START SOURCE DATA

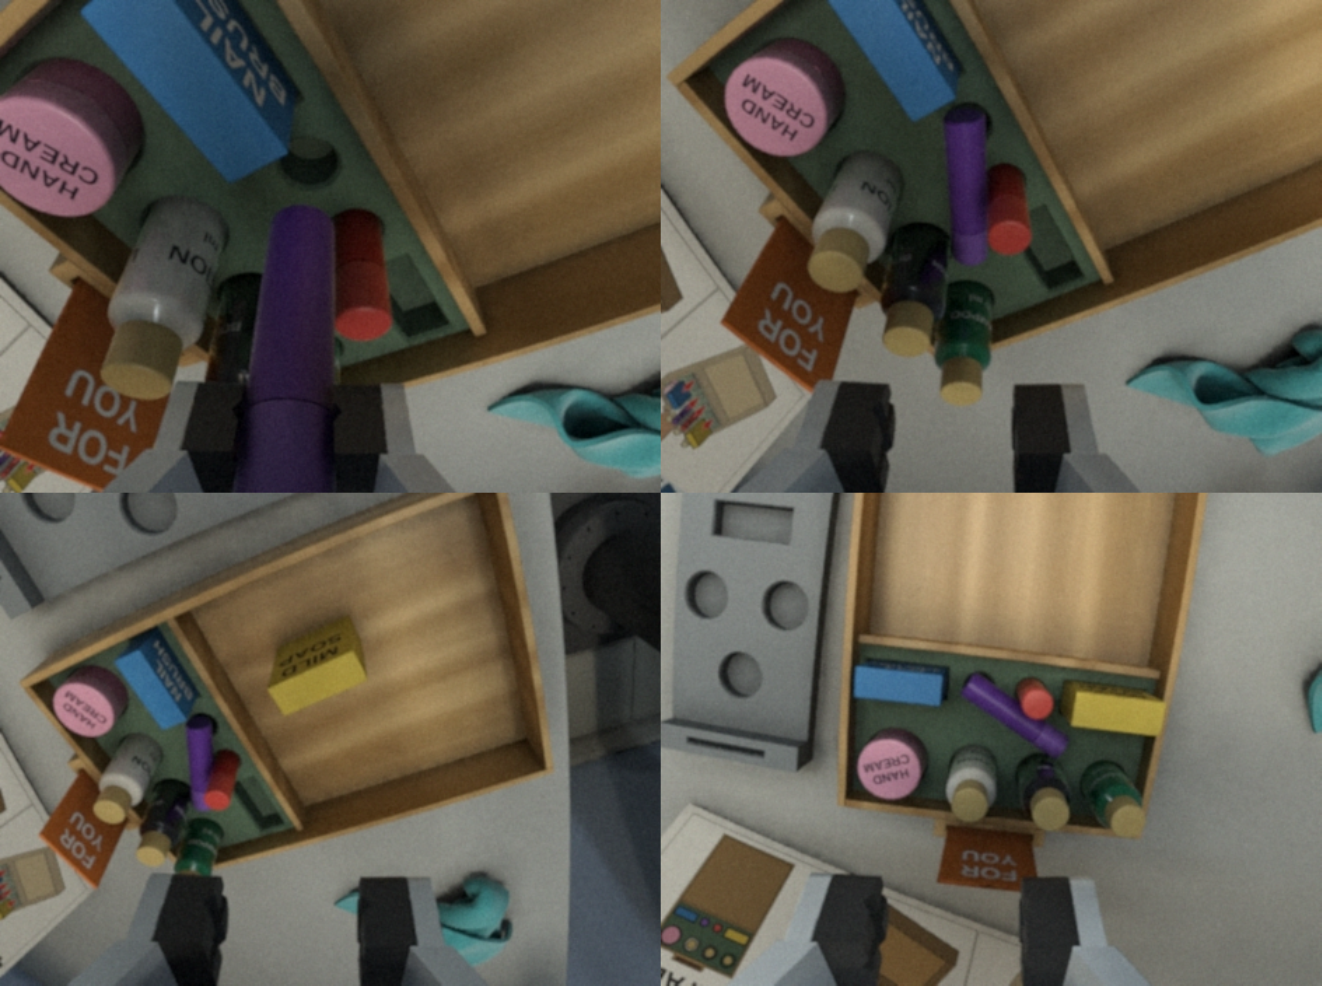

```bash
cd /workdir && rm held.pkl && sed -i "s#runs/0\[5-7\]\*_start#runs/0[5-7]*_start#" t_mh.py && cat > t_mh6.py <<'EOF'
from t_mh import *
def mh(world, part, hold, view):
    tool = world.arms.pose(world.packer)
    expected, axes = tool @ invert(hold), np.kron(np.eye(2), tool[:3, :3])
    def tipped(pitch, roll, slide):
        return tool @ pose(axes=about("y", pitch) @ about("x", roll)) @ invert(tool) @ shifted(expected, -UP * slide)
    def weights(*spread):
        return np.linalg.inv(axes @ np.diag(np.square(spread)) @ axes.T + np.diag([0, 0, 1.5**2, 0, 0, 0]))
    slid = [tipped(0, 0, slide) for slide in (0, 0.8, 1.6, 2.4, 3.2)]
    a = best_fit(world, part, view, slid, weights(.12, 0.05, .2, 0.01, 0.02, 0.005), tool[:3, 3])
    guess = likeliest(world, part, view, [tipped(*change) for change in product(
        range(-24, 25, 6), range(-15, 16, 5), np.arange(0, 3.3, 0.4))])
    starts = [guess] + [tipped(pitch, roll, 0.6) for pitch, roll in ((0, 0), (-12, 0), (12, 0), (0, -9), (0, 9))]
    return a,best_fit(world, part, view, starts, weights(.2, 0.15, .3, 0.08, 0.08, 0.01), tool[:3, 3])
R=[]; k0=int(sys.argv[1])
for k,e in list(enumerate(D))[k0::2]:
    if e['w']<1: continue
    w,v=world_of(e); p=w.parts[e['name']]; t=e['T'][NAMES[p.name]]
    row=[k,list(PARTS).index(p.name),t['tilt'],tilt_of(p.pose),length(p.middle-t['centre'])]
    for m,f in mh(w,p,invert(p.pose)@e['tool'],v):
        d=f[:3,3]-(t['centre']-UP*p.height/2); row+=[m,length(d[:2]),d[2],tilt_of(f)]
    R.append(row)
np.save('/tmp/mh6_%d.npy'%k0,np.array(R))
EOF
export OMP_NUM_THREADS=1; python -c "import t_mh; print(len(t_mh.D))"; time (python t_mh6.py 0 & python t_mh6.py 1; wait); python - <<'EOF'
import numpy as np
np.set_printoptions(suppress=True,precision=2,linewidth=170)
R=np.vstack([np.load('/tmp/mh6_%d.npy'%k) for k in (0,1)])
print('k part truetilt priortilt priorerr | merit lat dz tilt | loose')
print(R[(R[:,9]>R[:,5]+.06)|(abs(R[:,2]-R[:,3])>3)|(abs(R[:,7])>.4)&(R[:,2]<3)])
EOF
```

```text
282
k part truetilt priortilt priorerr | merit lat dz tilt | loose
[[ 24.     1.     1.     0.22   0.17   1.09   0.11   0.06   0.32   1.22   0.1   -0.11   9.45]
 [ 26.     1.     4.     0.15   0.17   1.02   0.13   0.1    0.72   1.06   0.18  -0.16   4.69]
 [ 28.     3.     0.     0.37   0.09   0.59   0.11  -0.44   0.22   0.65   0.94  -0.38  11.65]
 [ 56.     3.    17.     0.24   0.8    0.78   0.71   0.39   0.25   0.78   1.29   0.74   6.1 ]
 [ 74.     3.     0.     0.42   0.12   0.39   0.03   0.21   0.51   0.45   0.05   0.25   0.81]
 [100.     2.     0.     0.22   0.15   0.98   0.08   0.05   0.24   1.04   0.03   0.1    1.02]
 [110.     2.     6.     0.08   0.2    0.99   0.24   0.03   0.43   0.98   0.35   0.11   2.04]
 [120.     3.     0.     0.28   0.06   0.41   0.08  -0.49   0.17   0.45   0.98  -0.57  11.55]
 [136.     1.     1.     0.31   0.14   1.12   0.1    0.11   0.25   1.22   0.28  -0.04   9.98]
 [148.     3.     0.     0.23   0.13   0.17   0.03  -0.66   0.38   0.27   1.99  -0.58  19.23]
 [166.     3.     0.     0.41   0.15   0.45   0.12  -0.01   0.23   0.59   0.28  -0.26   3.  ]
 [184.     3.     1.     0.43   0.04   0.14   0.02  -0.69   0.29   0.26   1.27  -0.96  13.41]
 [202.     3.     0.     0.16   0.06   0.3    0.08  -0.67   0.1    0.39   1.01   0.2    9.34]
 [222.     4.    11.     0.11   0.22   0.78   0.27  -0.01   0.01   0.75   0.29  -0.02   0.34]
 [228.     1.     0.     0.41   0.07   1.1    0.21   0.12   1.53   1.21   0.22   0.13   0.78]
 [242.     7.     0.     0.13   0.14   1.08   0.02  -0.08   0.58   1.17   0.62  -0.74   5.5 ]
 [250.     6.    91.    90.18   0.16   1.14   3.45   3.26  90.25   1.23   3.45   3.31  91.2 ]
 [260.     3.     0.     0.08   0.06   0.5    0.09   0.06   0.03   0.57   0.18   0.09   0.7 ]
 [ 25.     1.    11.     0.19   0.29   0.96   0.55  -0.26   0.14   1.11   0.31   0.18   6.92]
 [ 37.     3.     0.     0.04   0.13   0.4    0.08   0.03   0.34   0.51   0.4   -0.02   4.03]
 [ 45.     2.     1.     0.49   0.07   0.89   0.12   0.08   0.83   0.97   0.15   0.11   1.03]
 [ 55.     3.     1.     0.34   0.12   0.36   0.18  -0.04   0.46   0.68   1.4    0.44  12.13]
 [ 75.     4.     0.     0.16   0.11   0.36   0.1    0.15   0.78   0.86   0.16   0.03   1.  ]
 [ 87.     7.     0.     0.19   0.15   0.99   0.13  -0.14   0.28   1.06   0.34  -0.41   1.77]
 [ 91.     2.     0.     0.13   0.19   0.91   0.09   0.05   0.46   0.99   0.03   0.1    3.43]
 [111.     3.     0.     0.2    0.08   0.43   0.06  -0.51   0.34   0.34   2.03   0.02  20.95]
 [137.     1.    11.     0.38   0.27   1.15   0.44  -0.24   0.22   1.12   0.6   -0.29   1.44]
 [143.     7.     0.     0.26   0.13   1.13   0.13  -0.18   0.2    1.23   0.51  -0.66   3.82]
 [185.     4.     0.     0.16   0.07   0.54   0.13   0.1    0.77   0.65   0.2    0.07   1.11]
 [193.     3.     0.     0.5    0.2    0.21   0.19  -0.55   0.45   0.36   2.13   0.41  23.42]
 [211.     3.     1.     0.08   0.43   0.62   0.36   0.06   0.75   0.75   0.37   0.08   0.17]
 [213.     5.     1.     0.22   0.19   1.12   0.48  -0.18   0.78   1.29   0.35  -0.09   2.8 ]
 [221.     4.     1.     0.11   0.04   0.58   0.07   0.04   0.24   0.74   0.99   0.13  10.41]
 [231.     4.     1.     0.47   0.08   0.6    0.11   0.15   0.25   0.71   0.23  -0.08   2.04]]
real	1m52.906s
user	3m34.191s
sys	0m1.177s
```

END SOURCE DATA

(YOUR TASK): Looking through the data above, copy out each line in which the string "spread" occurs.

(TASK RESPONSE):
    def weights(*spread):
        return np.linalg.inv(axes @ np.diag(np.square(spread)) @ axes.T + np.diag([0, 0, 1.5**2, 0, 0, 0]))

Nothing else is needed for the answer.